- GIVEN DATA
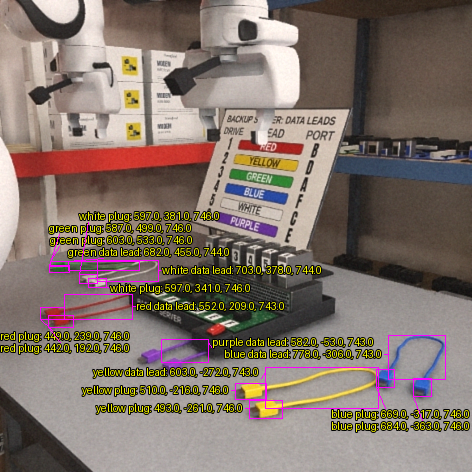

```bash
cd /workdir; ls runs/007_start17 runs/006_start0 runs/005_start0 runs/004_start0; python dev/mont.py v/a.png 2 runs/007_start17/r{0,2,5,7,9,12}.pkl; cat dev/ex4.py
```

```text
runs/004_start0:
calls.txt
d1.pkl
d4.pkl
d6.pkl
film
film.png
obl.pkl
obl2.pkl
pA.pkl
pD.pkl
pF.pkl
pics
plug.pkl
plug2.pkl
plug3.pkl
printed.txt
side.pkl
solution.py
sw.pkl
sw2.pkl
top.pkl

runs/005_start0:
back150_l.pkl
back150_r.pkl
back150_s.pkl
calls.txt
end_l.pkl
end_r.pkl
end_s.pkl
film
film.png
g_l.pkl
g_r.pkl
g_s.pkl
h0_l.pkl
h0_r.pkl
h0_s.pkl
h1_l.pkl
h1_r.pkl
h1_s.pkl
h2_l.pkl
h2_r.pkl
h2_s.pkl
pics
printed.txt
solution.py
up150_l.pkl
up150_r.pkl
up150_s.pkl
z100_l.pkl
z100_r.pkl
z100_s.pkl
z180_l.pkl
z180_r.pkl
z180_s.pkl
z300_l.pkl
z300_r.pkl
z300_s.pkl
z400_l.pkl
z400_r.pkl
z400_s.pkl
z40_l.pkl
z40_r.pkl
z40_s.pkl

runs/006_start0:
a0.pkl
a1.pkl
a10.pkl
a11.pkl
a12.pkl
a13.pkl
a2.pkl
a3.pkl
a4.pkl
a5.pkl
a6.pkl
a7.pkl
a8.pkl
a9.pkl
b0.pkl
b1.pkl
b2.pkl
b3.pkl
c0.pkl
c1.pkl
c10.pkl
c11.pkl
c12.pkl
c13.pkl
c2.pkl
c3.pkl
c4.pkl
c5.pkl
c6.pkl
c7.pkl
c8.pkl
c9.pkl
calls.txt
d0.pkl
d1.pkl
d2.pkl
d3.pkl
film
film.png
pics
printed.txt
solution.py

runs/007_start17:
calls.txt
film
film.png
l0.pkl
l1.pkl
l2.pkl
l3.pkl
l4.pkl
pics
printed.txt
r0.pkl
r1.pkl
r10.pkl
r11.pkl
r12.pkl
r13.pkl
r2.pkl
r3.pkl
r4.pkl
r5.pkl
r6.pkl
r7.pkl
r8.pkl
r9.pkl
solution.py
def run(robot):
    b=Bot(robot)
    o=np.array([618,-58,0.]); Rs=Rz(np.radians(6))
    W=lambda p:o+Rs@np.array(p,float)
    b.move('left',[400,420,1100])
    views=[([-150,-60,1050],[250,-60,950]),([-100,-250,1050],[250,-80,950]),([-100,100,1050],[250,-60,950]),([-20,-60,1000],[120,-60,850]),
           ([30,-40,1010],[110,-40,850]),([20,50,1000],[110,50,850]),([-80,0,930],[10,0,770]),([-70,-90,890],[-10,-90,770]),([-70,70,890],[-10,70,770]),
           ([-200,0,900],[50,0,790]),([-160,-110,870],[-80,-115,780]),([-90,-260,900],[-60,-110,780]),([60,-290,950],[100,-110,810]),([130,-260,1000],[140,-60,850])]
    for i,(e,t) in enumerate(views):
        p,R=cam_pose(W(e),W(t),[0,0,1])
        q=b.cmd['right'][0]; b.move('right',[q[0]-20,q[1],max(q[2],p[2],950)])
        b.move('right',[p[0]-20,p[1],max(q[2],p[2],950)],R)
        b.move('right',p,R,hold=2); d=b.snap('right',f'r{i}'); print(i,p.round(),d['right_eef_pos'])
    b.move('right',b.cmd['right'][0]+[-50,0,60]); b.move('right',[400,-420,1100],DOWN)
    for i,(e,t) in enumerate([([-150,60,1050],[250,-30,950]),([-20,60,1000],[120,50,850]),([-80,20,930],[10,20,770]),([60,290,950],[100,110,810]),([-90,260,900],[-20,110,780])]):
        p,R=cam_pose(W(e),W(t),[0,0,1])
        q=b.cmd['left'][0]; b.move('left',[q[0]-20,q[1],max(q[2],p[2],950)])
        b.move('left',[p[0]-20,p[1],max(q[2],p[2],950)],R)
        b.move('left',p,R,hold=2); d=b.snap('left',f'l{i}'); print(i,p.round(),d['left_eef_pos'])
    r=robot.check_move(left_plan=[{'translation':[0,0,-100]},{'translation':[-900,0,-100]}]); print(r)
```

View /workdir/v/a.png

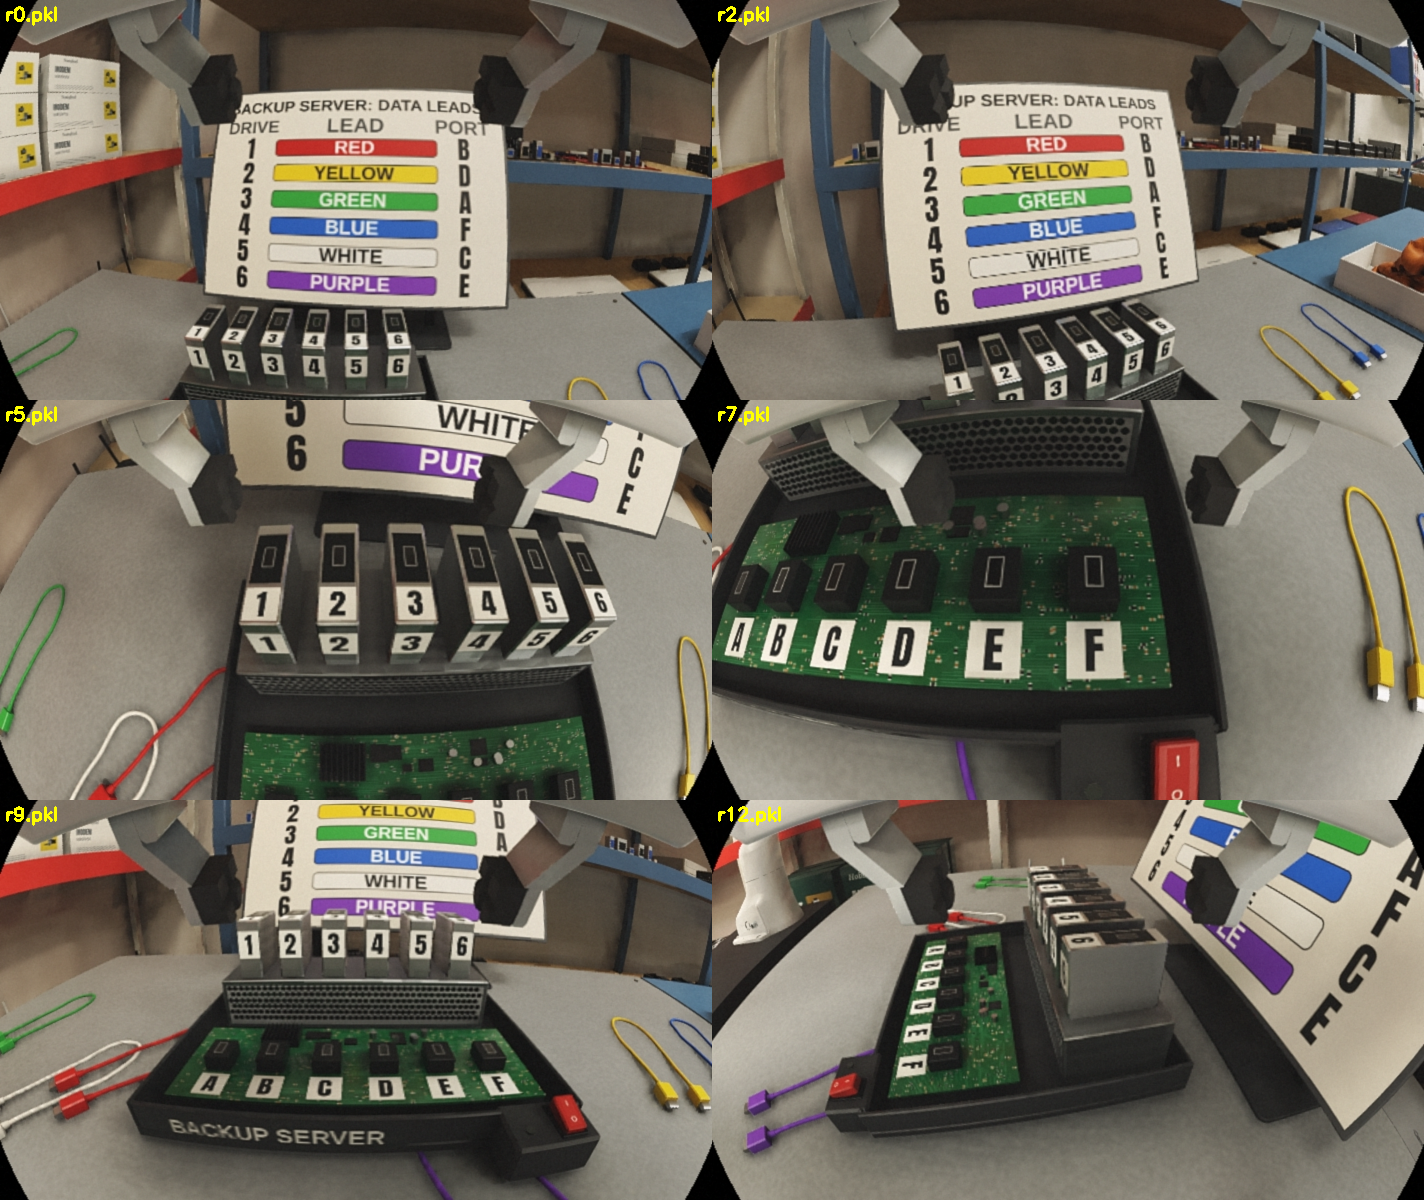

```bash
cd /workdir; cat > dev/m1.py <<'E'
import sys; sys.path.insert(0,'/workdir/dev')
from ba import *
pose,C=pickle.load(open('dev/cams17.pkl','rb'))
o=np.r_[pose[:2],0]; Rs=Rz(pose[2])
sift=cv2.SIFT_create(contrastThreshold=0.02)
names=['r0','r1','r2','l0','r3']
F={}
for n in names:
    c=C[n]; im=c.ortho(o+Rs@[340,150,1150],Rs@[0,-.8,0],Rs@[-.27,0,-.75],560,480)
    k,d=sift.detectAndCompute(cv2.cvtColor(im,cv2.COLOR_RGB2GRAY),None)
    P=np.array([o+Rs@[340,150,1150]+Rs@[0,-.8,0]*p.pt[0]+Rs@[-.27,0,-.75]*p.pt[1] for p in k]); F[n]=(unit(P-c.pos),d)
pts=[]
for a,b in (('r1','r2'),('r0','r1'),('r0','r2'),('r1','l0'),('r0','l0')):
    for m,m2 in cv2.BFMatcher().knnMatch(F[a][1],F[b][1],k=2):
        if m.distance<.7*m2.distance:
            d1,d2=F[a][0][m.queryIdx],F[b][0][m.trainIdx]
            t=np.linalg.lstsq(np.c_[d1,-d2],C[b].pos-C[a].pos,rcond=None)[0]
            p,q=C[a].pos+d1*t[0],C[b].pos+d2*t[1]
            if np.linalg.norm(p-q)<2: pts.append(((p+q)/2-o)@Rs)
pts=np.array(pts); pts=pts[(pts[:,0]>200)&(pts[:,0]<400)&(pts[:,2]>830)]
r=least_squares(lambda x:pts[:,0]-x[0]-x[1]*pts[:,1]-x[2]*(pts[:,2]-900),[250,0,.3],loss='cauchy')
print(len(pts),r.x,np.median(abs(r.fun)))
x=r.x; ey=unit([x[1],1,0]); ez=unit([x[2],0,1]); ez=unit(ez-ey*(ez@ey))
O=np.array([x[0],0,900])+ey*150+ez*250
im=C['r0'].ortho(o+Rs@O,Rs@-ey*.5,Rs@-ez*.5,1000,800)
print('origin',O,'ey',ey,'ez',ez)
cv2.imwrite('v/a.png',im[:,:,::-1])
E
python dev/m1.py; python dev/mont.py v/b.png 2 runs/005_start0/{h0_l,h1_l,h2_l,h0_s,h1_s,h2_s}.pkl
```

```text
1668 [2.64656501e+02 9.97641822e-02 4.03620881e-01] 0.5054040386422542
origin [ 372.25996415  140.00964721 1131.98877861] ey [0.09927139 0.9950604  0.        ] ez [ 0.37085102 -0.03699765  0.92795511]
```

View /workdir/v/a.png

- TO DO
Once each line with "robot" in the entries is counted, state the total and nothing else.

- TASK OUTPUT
3